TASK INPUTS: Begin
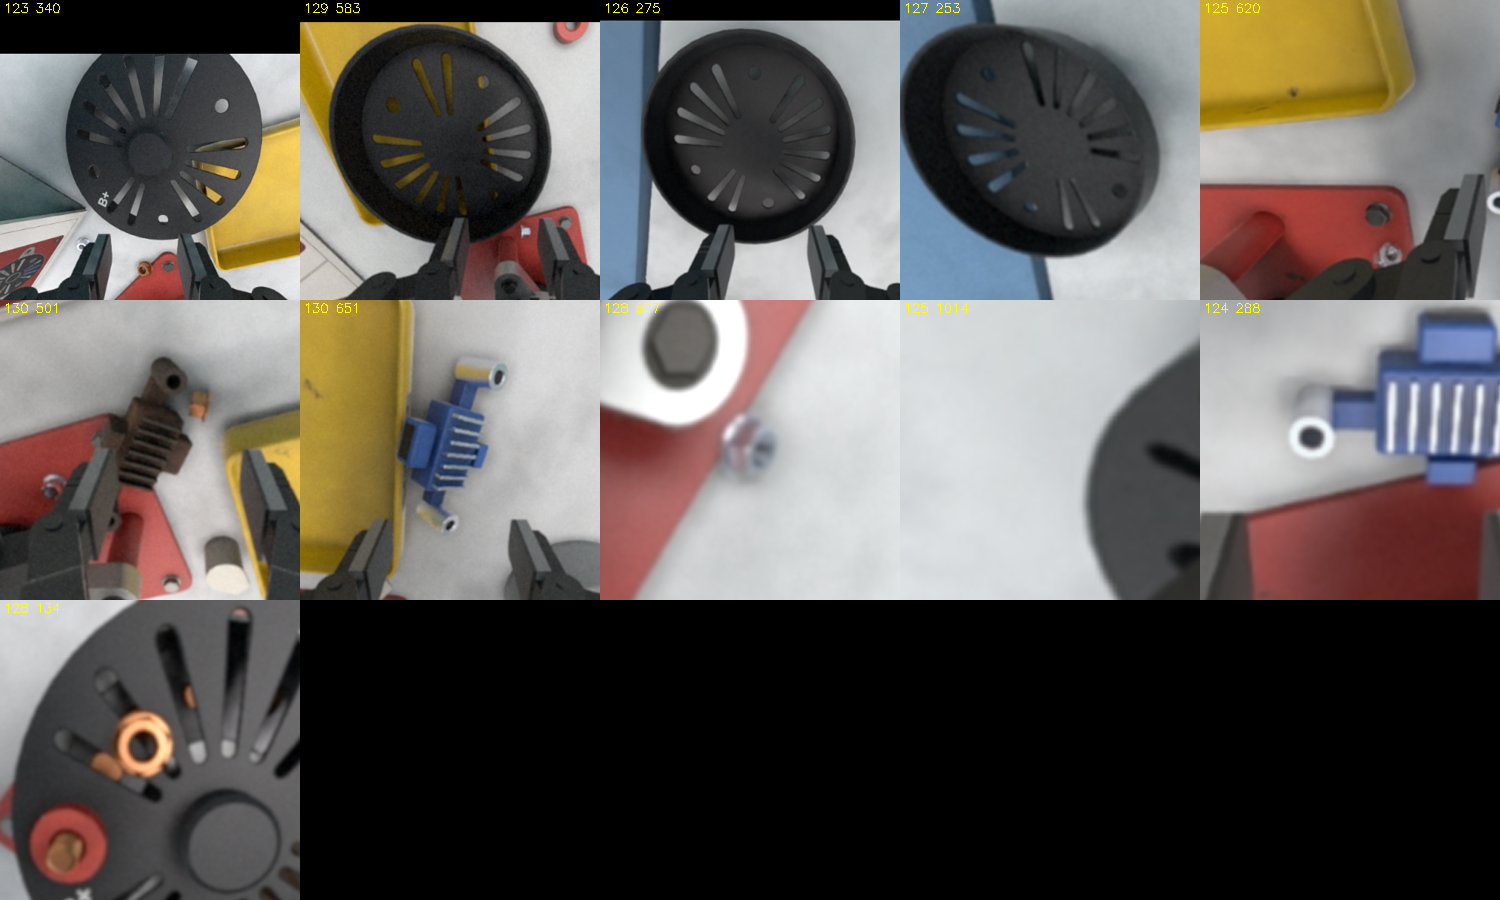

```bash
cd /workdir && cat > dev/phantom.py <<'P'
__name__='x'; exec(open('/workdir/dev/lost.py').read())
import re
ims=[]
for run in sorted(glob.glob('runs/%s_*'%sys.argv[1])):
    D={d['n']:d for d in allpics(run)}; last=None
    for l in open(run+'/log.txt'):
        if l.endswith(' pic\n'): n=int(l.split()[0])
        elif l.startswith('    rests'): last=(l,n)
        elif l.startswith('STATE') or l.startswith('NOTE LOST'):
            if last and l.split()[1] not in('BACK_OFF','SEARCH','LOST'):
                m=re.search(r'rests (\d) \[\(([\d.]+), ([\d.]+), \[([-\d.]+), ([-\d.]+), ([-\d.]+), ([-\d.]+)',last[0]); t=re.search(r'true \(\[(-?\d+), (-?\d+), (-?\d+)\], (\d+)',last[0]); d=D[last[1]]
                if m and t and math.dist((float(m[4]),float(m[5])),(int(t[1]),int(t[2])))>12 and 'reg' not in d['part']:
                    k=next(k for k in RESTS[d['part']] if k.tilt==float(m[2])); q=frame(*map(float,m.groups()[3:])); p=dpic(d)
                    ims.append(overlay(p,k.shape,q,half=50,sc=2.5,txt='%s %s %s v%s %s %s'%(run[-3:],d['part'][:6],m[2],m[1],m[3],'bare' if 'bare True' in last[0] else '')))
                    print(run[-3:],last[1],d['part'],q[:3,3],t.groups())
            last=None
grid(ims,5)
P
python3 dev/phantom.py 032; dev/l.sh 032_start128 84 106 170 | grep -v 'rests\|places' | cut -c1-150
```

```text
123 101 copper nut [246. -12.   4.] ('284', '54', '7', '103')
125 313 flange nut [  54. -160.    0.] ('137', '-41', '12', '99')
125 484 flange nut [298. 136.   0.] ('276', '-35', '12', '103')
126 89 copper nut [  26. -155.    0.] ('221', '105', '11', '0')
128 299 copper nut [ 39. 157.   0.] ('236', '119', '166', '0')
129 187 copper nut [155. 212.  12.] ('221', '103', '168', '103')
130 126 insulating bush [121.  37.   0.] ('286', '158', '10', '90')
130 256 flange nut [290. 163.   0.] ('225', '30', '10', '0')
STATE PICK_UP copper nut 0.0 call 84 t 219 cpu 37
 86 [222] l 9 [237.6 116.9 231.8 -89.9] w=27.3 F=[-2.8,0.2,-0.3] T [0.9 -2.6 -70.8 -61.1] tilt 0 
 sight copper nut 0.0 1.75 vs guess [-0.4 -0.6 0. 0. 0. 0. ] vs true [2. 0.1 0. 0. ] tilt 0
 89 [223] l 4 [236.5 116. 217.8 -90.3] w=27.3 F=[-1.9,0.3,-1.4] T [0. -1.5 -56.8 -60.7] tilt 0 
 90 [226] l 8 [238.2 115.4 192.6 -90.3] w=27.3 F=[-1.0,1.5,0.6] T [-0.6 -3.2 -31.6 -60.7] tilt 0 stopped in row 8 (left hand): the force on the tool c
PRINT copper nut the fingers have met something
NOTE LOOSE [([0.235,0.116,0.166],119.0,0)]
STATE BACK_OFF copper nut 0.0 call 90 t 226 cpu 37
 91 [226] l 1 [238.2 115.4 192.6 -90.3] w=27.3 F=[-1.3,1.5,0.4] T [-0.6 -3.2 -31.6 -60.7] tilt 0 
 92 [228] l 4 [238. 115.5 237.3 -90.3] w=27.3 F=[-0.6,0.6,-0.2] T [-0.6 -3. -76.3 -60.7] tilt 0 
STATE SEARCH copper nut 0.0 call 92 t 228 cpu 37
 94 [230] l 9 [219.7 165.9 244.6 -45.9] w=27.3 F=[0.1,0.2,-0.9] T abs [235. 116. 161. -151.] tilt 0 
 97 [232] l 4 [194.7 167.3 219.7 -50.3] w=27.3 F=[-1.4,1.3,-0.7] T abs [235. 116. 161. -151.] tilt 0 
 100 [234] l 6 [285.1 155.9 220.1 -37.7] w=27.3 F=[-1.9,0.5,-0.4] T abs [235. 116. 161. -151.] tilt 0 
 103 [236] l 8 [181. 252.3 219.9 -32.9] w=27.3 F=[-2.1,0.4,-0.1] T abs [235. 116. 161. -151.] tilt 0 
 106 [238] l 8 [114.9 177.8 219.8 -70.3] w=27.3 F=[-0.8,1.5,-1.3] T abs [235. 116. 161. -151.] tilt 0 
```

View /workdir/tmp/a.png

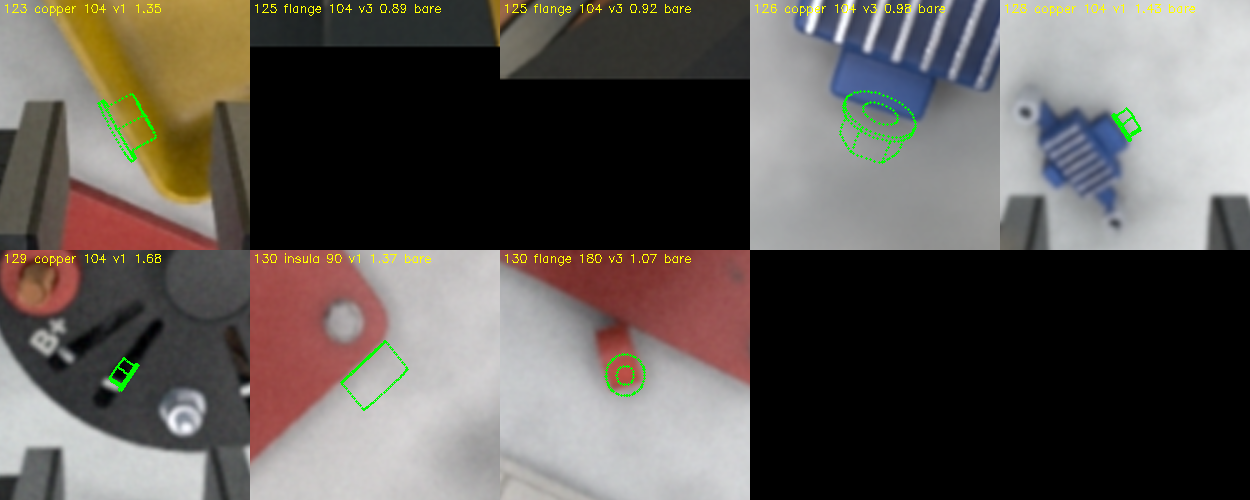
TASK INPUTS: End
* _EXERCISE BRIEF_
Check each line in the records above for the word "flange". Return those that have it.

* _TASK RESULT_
125 313 flange nut [  54. -160.    0.] ('137', '-41', '12', '99')
125 484 flange nut [298. 136.   0.] ('276', '-35', '12', '103')
130 256 flange nut [290. 163.   0.] ('225', '30', '10', '0')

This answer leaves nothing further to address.